Discussions on all aspects of the The United Kingdom & its Empire and Commonwealth during the Inter-War era and Second World War. Hosted by Andy H
Sid Guttridge
Member
Posts: 10162
Joined: 12 Jun 2008, 12:19

How was HMS Exeter repaired in Dec. 1939 - Jan. 1940?

#1

Post by Sid Guttridge » 30 Jan 2012, 18:44

On the internet there are two versions of how HMS Exeter was temporarily repaired after her clash with Graf Spee in December 1939:

1) She went to Cumberland Sound in South Georgia and was repaired at the whaler's dockyard there.

or

2) She was repaired in Port Stanley with plates sent from the whaler's dockyard in South Georgia.

I incline to the second proposition.

However, if it is correct, some other vessel must have transported the plates from South Georgia to Port Srtanley.

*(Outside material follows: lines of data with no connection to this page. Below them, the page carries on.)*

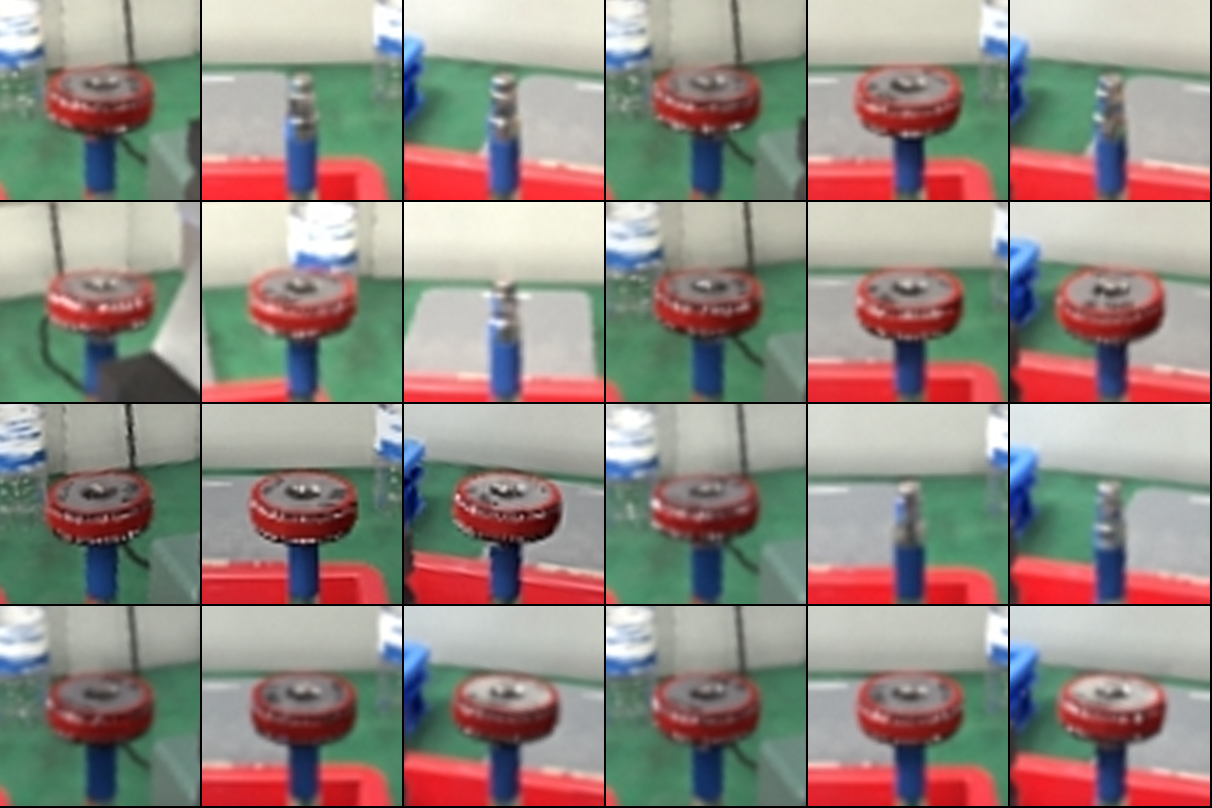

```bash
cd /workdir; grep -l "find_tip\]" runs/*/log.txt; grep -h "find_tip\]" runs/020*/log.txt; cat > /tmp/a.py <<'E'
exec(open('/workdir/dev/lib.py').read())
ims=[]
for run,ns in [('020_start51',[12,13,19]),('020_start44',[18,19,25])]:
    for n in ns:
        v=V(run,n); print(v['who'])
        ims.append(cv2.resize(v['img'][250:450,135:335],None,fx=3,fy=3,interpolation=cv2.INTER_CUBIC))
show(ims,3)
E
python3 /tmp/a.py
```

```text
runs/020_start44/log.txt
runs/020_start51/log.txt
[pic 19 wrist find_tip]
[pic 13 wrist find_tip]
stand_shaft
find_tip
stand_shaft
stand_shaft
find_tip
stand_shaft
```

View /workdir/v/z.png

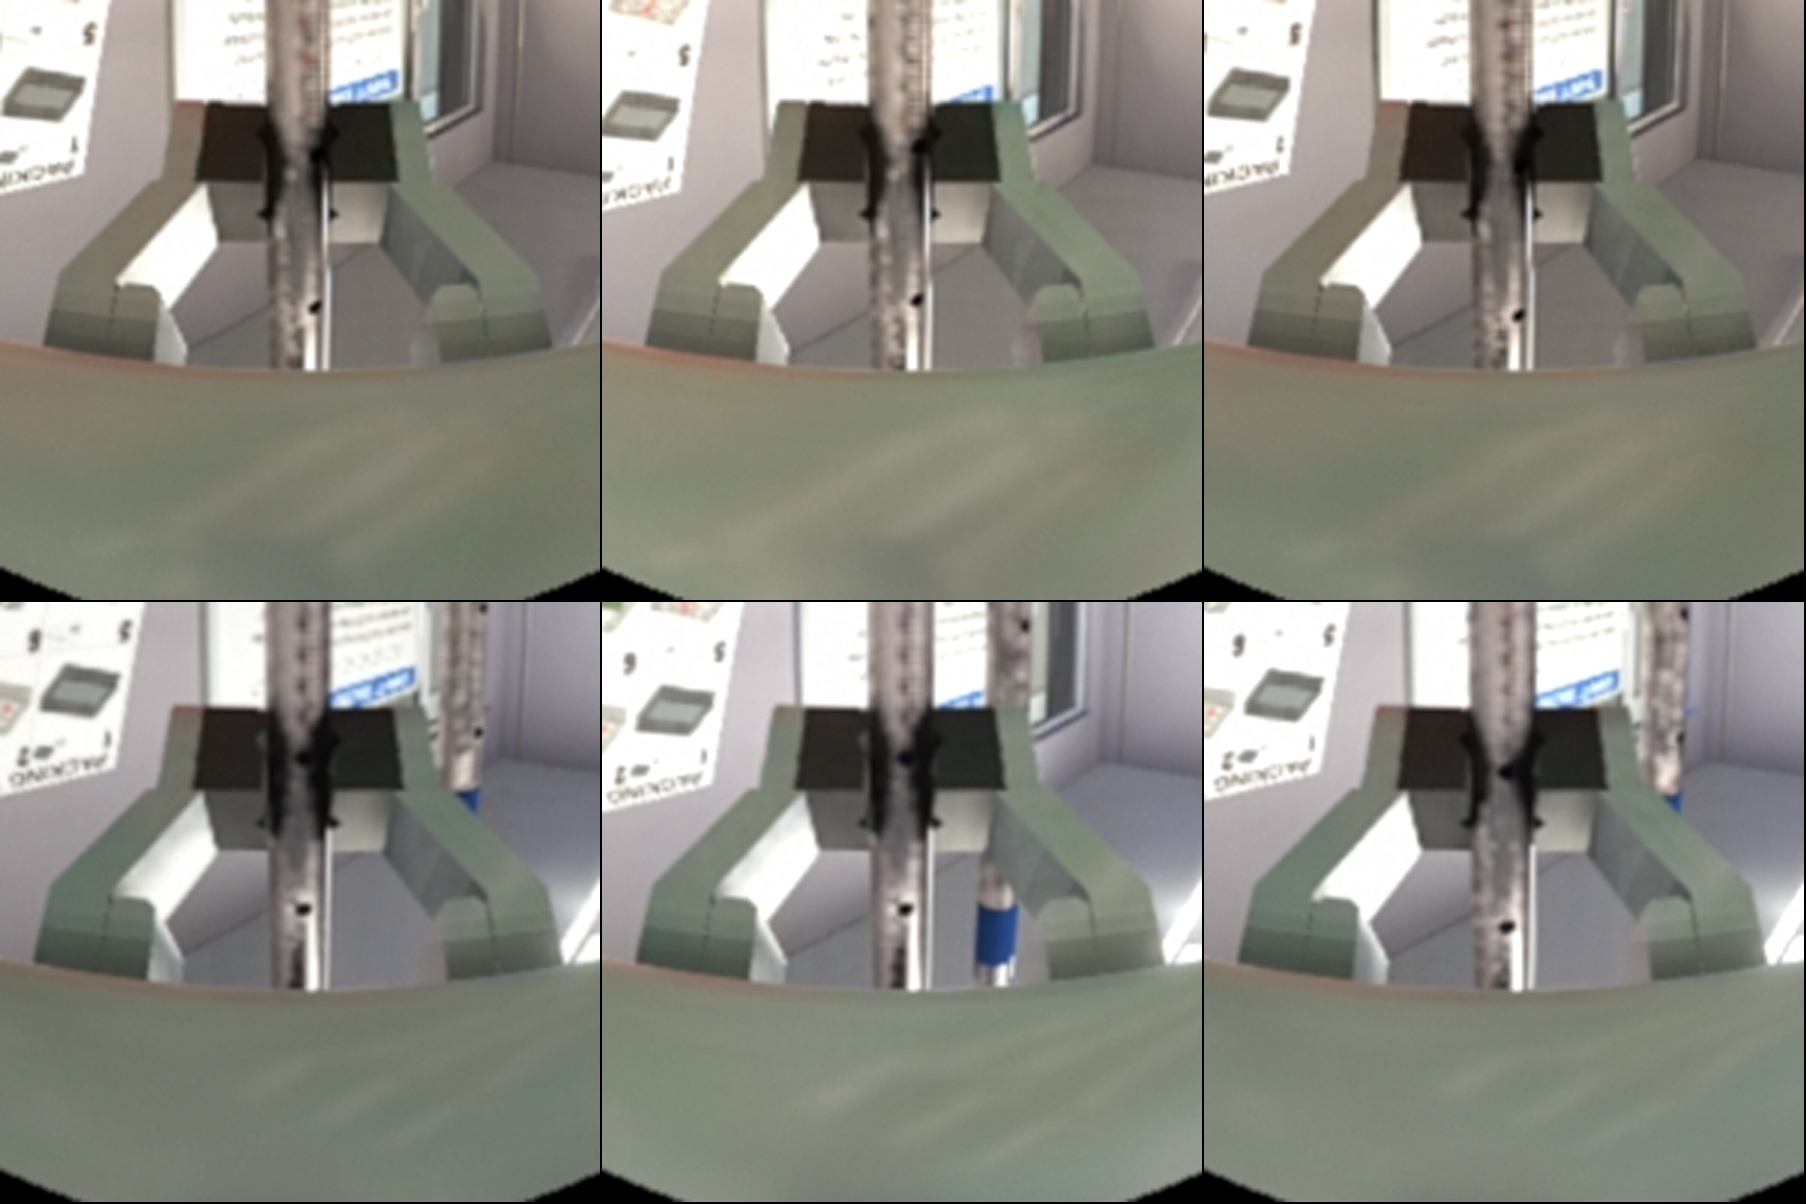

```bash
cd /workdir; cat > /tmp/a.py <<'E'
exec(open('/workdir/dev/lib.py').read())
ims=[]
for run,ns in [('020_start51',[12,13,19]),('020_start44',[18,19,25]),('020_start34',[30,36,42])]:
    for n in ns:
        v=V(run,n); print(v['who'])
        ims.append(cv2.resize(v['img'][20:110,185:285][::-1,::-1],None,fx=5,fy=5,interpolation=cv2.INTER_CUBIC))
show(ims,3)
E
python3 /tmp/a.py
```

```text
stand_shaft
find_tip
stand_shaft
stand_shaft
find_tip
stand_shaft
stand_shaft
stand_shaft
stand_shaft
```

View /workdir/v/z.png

Does anyone know what this vessel's name was and any other details of her mission?

Many thanks,

Sid.

Orwell1984
Member
Posts: 578
Joined: 18 Jun 2011, 19:42

Re: How was HMS Exeter repaired in Dec. 1939 - Jan. 1940?

#2

Post by Orwell1984 » 30 Jan 2012, 18:59

Hi Sid
Not sure if this is one of the links you found but pages 3 and 4 might help you track the exact details you need down.
The account is written by Lieutenant Ron Atwill who served on the Exeter during the battle.
http://www.navyhistory.org.au/hms-exete ... r-plate/3/

Mark


User avatar
phylo_roadking
Member
Posts: 17488
Joined: 01 May 2006, 00:31
Location: Belfast

Re: How was HMS Exeter repaired in Dec. 1939 - Jan. 1940?

#3

Post by phylo_roadking » 30 Jan 2012, 19:03

Sid, are you aware of this first-person account of Exeter's action and subsequent events? It definitely refers to repairs at Stanley (and early in the account mentions crewmen who died in the hospital there) It's uploaded from the Naval Historical Society of Australia's "Naval Historical Review" - March 1977.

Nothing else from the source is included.